Jehovah’s Witnesses

A few of you asked for an update on my meeting with two Jehovah’s Witness members, Vida and Perry. Vida had come by months ago and gave me a Watchtower magazine. I flipped through it and threw it away (sort of like getting the mail – my operative questions are, “What can I throw away? What do I have to pay?).

The day Vida came to the door she asked me about government, a good lead in since that’s on most minds these days. Jehovah’s Witnesses, though I don’t know if they are strictly non-participants in government, take a dim view of worldly governments and involvement in anything outside of the Kingdom of God. I told them that everything we do is a political statement: I proclaim to the government that my allegiance is not as much to the flag or the U.S. as much as to Christ. If there’s a conflict, I’m going with Christ.

There are several common views of this idea of kingdoms in conflict:

  1. Oil and water view of government and religion (low involvement): “We don’t mix politics and religion.” This is perhaps the most dangerous position because it follows the same acultural and ahistorial reasoning that assumes we are not in some real way enculturated and tempered by our own history. While claiming our politics don’t affect our discipleship, we could be more influenced than those who acknowledge bias or involvement in certain areas. I hear this view espoused by both extreme liberalists and extreme fundamentalists.
  2. Battle for Christian virtues in government view (highly involved): “We’re trying to save our Christian nation.” We try to win over government with Christian ideals, virtue. This has been tried in the 1800s during the Great Awakening and at many other times previously. This usually ends up being good for the government and bad for the church. The church may influence government but in the process the church’s message and witness is damaged. One major and well-known adherent to this view is James Dobson and his ministries.
  3. Kingdom of God only legit government view (non-participation): “We won’t vote or participate in an illegit government – the only authentic and approved participation for the Christian is in the Kingdom of God. Restorationist David Lipscomb was a non-participationist, pacifist. Many believer’s church, primitivist, Anabaptist-rooted churches have strains of this notion of non-participation in government. But our views have become mixed over the years. For instance, I had a political science prof in college who was in the Navy, participates heavily in the political process, but because of principle does not say the pledge of allegiance. Consider the contrast between the “Battle for Christian virtues in government view” that wants to guard the 1954 addition (approved by Eisenhower) of “under God” in the pledge.

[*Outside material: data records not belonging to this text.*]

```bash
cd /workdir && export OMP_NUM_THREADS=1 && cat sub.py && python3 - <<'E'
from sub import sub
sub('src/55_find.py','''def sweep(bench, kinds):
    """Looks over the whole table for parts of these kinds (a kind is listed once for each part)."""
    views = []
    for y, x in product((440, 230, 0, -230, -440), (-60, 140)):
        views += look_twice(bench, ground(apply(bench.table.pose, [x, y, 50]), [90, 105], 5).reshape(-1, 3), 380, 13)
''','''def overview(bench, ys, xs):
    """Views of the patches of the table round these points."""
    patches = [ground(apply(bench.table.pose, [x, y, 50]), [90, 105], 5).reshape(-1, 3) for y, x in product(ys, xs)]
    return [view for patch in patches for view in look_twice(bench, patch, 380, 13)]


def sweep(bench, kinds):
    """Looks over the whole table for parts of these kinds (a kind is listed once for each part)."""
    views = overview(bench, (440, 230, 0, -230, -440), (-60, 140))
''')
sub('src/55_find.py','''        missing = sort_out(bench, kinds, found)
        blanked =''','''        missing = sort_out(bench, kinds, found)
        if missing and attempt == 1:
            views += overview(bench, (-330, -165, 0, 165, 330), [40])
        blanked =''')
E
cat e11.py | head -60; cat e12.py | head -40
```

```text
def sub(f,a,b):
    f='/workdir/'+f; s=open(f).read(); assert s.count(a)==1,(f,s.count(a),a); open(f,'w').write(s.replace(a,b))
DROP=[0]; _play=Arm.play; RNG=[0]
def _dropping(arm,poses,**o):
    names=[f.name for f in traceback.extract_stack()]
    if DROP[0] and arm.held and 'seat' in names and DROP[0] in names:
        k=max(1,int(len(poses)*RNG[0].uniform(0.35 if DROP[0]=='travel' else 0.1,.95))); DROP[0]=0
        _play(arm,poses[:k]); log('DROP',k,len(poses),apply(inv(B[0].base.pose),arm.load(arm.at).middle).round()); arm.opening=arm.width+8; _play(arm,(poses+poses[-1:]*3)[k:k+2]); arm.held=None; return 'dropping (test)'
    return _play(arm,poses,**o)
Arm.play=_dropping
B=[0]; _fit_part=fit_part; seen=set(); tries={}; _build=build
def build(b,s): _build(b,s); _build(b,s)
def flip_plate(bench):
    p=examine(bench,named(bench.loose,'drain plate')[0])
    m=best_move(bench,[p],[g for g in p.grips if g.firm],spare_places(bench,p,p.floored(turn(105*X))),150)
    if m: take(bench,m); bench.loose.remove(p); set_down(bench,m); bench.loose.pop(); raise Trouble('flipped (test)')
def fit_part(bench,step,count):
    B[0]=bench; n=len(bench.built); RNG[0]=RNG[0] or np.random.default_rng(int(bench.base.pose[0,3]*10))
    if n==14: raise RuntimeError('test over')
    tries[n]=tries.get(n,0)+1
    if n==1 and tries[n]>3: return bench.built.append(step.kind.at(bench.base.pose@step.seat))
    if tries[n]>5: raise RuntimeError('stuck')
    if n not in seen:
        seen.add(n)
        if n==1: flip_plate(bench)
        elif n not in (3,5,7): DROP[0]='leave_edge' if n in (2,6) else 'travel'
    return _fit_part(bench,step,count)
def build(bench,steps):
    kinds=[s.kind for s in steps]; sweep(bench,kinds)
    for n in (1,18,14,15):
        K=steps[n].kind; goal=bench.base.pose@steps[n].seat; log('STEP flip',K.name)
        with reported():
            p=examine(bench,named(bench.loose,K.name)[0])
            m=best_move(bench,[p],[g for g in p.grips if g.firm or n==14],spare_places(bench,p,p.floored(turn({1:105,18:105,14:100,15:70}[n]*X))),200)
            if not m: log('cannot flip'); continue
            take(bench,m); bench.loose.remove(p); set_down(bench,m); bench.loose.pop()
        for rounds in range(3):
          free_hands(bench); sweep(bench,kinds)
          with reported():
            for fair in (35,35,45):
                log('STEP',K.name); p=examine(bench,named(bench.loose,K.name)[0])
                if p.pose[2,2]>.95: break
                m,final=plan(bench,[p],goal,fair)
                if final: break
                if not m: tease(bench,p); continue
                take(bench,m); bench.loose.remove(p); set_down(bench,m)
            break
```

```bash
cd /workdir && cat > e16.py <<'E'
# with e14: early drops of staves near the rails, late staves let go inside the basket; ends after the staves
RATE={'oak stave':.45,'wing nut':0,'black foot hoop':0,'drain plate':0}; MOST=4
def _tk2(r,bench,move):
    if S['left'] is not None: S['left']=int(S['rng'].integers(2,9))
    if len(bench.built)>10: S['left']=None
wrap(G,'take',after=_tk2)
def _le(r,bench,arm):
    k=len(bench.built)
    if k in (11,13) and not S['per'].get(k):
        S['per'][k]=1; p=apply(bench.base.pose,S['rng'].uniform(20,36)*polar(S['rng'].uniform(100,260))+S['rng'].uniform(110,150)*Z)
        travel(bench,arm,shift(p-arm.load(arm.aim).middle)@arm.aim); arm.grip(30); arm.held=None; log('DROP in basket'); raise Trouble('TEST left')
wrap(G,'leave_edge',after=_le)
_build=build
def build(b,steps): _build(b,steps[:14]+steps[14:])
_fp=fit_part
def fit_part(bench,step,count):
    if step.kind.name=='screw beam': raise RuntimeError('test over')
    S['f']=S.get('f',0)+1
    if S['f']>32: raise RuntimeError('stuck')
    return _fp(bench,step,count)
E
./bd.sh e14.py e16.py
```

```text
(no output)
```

Well, I haven’t gotten to what happened when Vida and Perry came to visit last Saturday. I asked them to come for about an hour and visit. They wanted to talk more about government and prove their points about God’s government being the only legit one. I turned the discussion toward something I care more about. I asked, “What does your view of government and these church doctrines have to do with your discipleship/faith?”

Both Perry and Vida had been Baptist, and Perry said JW then answered more of his questions that his old church avoided. We talked about the relative uncertainties of life and that we don’t have all the answers. They pressed the point that yes, indeed, we can have all answers to life’s questions. Sounded familiar from my background. I told them I’d tried that and it didn’t work and was not even biblical (questions not cock-surity abound for God’s children and disciples throughout Scripture). I said that there is mystery in God’s nature, identity, in how Christ and the Holy Spirit interact and who they are as one and three and their work in the world. We understand much from Scripture, our experience, but there is much (perhaps more) that we don’t understand, and I’m learning to be OK with that. They didn’t like that, and neither do many “mainline” evangelicals or fundamentalists or Restorationists of my own stripe.

As we moved to talk about the nature and identity of Jesus, they were teaching me the JW line on the humanity of Jesus and the oneness of God. I said I believe God is both three and one. I believe in the trinity, that Jesus was not created but has been pre-existent with God from everlasting to everlasting. They said Jesus was created before he was born into the world. I asked what happened to produce Jesus before he was born into the world. They didn’t know. I said, “Well, I guess there’s some uncertainty, some mystery in your view as well as in mine.” I said I don’t believe Jesus was merely a “form” of the one God on earth but a distinct person who was with God from the beginning but who was incarnated (became flesh) in the world through a virgin who was made pregnant by the Holy Spirit. My views are basically the Orthodox views of Christianity through the ages, so I’m not saying anything new here.

I may meet another time with Vida and Perry. They are zealous for their faith and something in that makes me want to observe how they live out this zeal, because much of the Christian and cultic world thrives on the zeal of their followers and many assumptions are made about what that looks like. I, along with many others in recent years, have come to seriously question the assumptions of exactly how evangelistic zeal is supposed to look: knocking doors, spouting certain proof texts, convincing with arguments. Yet I can learn something about God in meeting with my neighbors, something about how to treat my neighbor, something about how to move closer toward the kingdom together.